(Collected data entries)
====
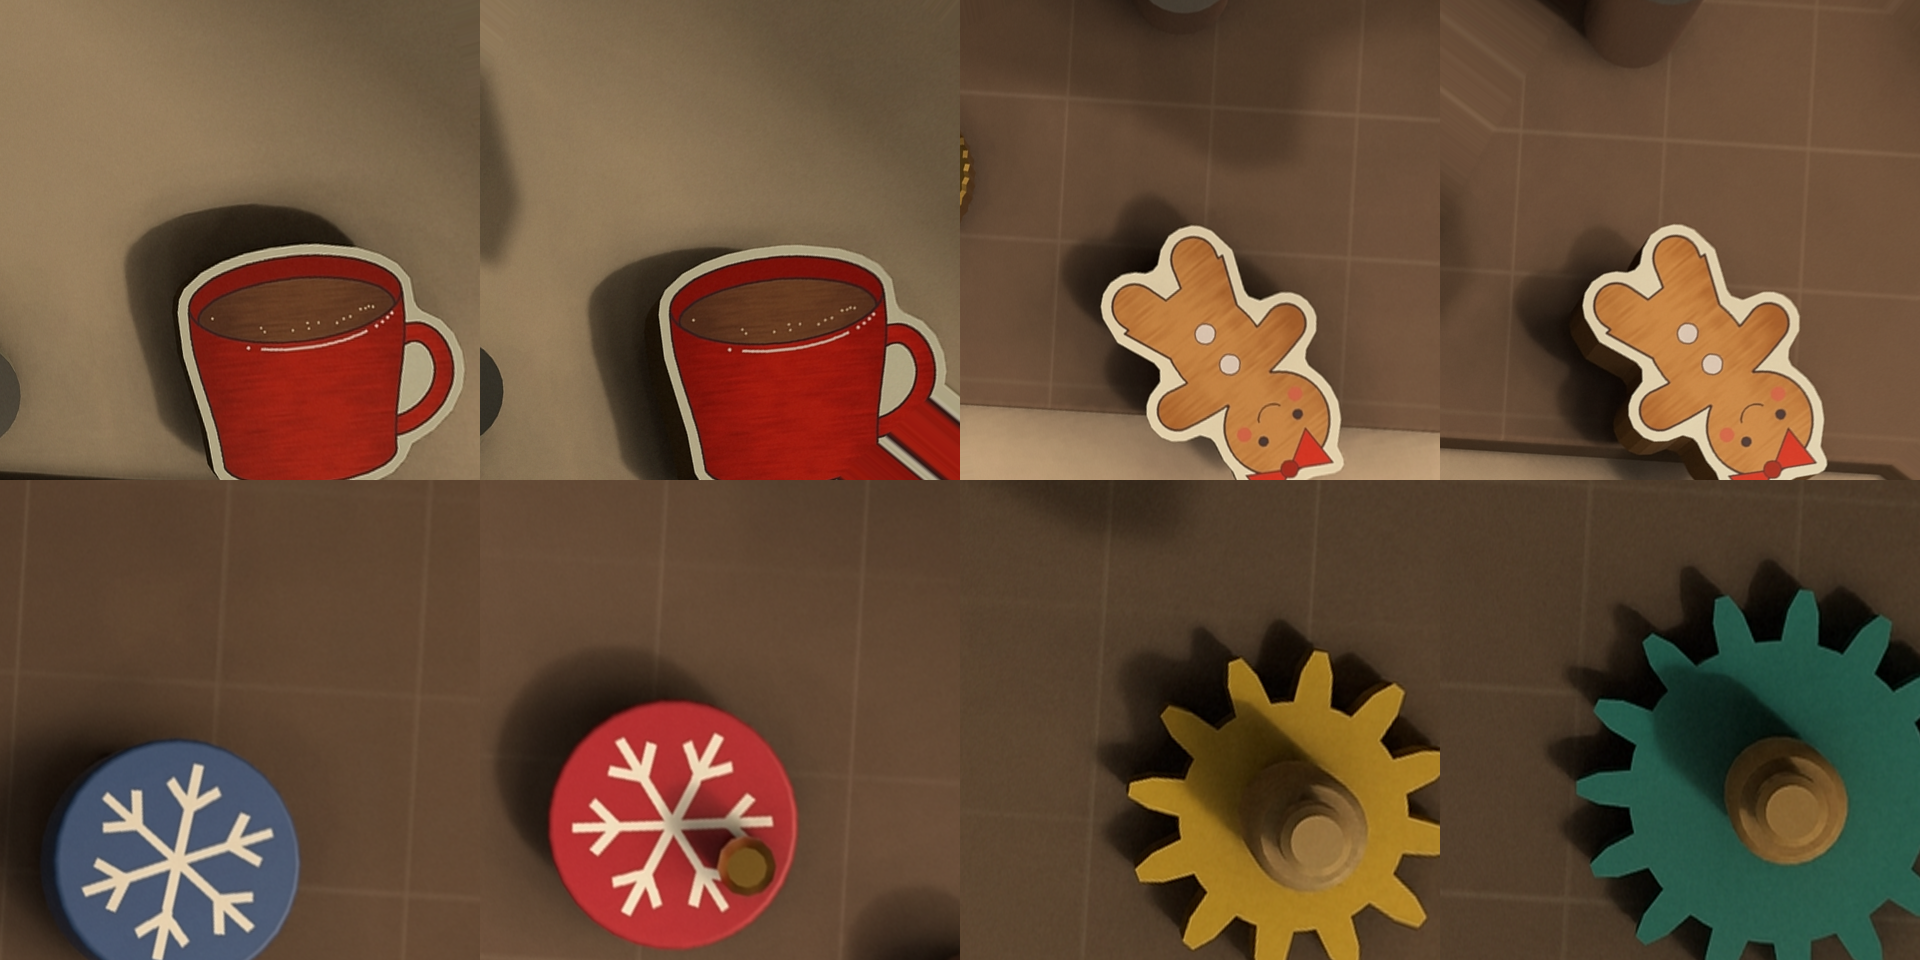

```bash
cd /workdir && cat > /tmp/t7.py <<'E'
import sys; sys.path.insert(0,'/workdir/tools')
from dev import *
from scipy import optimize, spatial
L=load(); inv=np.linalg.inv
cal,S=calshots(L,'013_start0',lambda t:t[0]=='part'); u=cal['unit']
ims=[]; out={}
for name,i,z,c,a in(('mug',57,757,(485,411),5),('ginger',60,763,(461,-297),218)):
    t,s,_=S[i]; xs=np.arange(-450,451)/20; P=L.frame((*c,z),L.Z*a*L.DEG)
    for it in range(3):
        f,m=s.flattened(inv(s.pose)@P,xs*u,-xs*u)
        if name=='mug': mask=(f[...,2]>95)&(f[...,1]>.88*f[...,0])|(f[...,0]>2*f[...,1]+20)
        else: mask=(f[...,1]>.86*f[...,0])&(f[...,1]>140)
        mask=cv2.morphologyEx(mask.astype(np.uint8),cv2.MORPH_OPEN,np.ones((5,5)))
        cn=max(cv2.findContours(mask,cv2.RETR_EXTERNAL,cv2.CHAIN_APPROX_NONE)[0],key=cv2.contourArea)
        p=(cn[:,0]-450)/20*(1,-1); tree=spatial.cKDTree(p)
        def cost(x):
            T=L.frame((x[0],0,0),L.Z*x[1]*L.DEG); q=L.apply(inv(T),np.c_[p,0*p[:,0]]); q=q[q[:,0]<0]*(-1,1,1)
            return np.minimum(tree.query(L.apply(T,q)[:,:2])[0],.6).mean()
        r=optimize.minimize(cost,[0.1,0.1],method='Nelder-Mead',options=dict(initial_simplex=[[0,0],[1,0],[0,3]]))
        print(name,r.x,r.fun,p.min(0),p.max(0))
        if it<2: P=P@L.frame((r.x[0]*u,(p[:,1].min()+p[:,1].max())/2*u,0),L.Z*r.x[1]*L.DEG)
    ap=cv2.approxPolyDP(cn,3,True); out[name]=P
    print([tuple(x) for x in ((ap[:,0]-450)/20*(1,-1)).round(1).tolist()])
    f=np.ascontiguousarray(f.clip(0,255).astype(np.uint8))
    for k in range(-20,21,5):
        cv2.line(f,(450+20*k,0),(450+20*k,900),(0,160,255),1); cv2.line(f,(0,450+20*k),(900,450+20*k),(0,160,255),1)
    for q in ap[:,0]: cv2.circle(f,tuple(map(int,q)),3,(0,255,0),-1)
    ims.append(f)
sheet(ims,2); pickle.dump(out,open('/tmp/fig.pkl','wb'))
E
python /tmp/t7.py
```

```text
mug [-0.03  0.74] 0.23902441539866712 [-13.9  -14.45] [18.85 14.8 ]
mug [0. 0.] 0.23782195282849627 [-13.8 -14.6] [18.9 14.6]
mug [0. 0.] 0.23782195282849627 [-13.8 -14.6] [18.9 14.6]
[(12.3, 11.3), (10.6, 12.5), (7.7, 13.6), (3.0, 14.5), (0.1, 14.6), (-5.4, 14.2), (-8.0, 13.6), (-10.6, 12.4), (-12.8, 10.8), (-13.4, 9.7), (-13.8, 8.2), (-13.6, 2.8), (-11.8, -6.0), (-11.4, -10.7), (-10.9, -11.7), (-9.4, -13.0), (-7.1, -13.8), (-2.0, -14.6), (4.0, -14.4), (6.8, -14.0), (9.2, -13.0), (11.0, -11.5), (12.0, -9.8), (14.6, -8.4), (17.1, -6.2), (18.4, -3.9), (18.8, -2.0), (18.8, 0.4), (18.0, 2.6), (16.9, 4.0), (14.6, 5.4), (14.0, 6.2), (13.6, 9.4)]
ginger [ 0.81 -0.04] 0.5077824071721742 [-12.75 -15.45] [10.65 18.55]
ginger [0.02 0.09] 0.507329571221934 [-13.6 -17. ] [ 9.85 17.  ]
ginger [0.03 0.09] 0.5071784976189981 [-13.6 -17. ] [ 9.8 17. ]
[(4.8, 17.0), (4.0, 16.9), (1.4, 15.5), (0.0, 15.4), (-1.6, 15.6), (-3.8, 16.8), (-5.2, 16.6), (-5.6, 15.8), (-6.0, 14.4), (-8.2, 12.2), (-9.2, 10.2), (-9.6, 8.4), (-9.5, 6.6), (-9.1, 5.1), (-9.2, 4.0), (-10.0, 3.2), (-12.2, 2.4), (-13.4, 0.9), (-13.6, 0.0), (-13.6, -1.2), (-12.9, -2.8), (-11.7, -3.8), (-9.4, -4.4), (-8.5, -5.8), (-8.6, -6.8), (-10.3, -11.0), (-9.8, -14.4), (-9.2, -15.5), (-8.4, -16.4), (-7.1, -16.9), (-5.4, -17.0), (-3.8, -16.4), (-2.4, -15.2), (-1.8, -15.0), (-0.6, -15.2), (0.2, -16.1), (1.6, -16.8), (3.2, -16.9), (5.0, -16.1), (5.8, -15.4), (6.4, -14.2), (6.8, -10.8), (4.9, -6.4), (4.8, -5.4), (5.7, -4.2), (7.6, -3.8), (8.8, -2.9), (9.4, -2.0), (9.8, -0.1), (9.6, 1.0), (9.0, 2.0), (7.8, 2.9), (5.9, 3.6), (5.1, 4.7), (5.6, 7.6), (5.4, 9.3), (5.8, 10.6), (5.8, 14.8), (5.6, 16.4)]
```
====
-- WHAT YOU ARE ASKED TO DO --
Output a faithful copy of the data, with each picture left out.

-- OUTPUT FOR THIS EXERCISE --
```bash
cd /workdir && cat > /tmp/t7.py <<'E'
import sys; sys.path.insert(0,'/workdir/tools')
from dev import *
from scipy import optimize, spatial
L=load(); inv=np.linalg.inv
cal,S=calshots(L,'013_start0',lambda t:t[0]=='part'); u=cal['unit']
ims=[]; out={}
for name,i,z,c,a in(('mug',57,757,(485,411),5),('ginger',60,763,(461,-297),218)):
    t,s,_=S[i]; xs=np.arange(-450,451)/20; P=L.frame((*c,z),L.Z*a*L.DEG)
    for it in range(3):
        f,m=s.flattened(inv(s.pose)@P,xs*u,-xs*u)
        if name=='mug': mask=(f[...,2]>95)&(f[...,1]>.88*f[...,0])|(f[...,0]>2*f[...,1]+20)
        else: mask=(f[...,1]>.86*f[...,0])&(f[...,1]>140)
        mask=cv2.morphologyEx(mask.astype(np.uint8),cv2.MORPH_OPEN,np.ones((5,5)))
        cn=max(cv2.findContours(mask,cv2.RETR_EXTERNAL,cv2.CHAIN_APPROX_NONE)[0],key=cv2.contourArea)
        p=(cn[:,0]-450)/20*(1,-1); tree=spatial.cKDTree(p)
        def cost(x):
            T=L.frame((x[0],0,0),L.Z*x[1]*L.DEG); q=L.apply(inv(T),np.c_[p,0*p[:,0]]); q=q[q[:,0]<0]*(-1,1,1)
            return np.minimum(tree.query(L.apply(T,q)[:,:2])[0],.6).mean()
        r=optimize.minimize(cost,[0.1,0.1],method='Nelder-Mead',options=dict(initial_simplex=[[0,0],[1,0],[0,3]]))
        print(name,r.x,r.fun,p.min(0),p.max(0))
        if it<2: P=P@L.frame((r.x[0]*u,(p[:,1].min()+p[:,1].max())/2*u,0),L.Z*r.x[1]*L.DEG)
    ap=cv2.approxPolyDP(cn,3,True); out[name]=P
    print([tuple(x) for x in ((ap[:,0]-450)/20*(1,-1)).round(1).tolist()])
    f=np.ascontiguousarray(f.clip(0,255).astype(np.uint8))
    for k in range(-20,21,5):
        cv2.line(f,(450+20*k,0),(450+20*k,900),(0,160,255),1); cv2.line(f,(0,450+20*k),(900,450+20*k),(0,160,255),1)
    for q in ap[:,0]: cv2.circle(f,tuple(map(int,q)),3,(0,255,0),-1)
    ims.append(f)
sheet(ims,2); pickle.dump(out,open('/tmp/fig.pkl','wb'))
E
python /tmp/t7.py
```

```text
mug [-0.03  0.74] 0.23902441539866712 [-13.9  -14.45] [18.85 14.8 ]
mug [0. 0.] 0.23782195282849627 [-13.8 -14.6] [18.9 14.6]
mug [0. 0.] 0.23782195282849627 [-13.8 -14.6] [18.9 14.6]
[(12.3, 11.3), (10.6, 12.5), (7.7, 13.6), (3.0, 14.5), (0.1, 14.6), (-5.4, 14.2), (-8.0, 13.6), (-10.6, 12.4), (-12.8, 10.8), (-13.4, 9.7), (-13.8, 8.2), (-13.6, 2.8), (-11.8, -6.0), (-11.4, -10.7), (-10.9, -11.7), (-9.4, -13.0), (-7.1, -13.8), (-2.0, -14.6), (4.0, -14.4), (6.8, -14.0), (9.2, -13.0), (11.0, -11.5), (12.0, -9.8), (14.6, -8.4), (17.1, -6.2), (18.4, -3.9), (18.8, -2.0), (18.8, 0.4), (18.0, 2.6), (16.9, 4.0), (14.6, 5.4), (14.0, 6.2), (13.6, 9.4)]
ginger [ 0.81 -0.04] 0.5077824071721742 [-12.75 -15.45] [10.65 18.55]
ginger [0.02 0.09] 0.507329571221934 [-13.6 -17. ] [ 9.85 17.  ]
ginger [0.03 0.09] 0.5071784976189981 [-13.6 -17. ] [ 9.8 17. ]
[(4.8, 17.0), (4.0, 16.9), (1.4, 15.5), (0.0, 15.4), (-1.6, 15.6), (-3.8, 16.8), (-5.2, 16.6), (-5.6, 15.8), (-6.0, 14.4), (-8.2, 12.2), (-9.2, 10.2), (-9.6, 8.4), (-9.5, 6.6), (-9.1, 5.1), (-9.2, 4.0), (-10.0, 3.2), (-12.2, 2.4), (-13.4, 0.9), (-13.6, 0.0), (-13.6, -1.2), (-12.9, -2.8), (-11.7, -3.8), (-9.4, -4.4), (-8.5, -5.8), (-8.6, -6.8), (-10.3, -11.0), (-9.8, -14.4), (-9.2, -15.5), (-8.4, -16.4), (-7.1, -16.9), (-5.4, -17.0), (-3.8, -16.4), (-2.4, -15.2), (-1.8, -15.0), (-0.6, -15.2), (0.2, -16.1), (1.6, -16.8), (3.2, -16.9), (5.0, -16.1), (5.8, -15.4), (6.4, -14.2), (6.8, -10.8), (4.9, -6.4), (4.8, -5.4), (5.7, -4.2), (7.6, -3.8), (8.8, -2.9), (9.4, -2.0), (9.8, -0.1), (9.6, 1.0), (9.0, 2.0), (7.8, 2.9), (5.9, 3.6), (5.1, 4.7), (5.6, 7.6), (5.4, 9.3), (5.8, 10.6), (5.8, 14.8), (5.6, 16.4)]
```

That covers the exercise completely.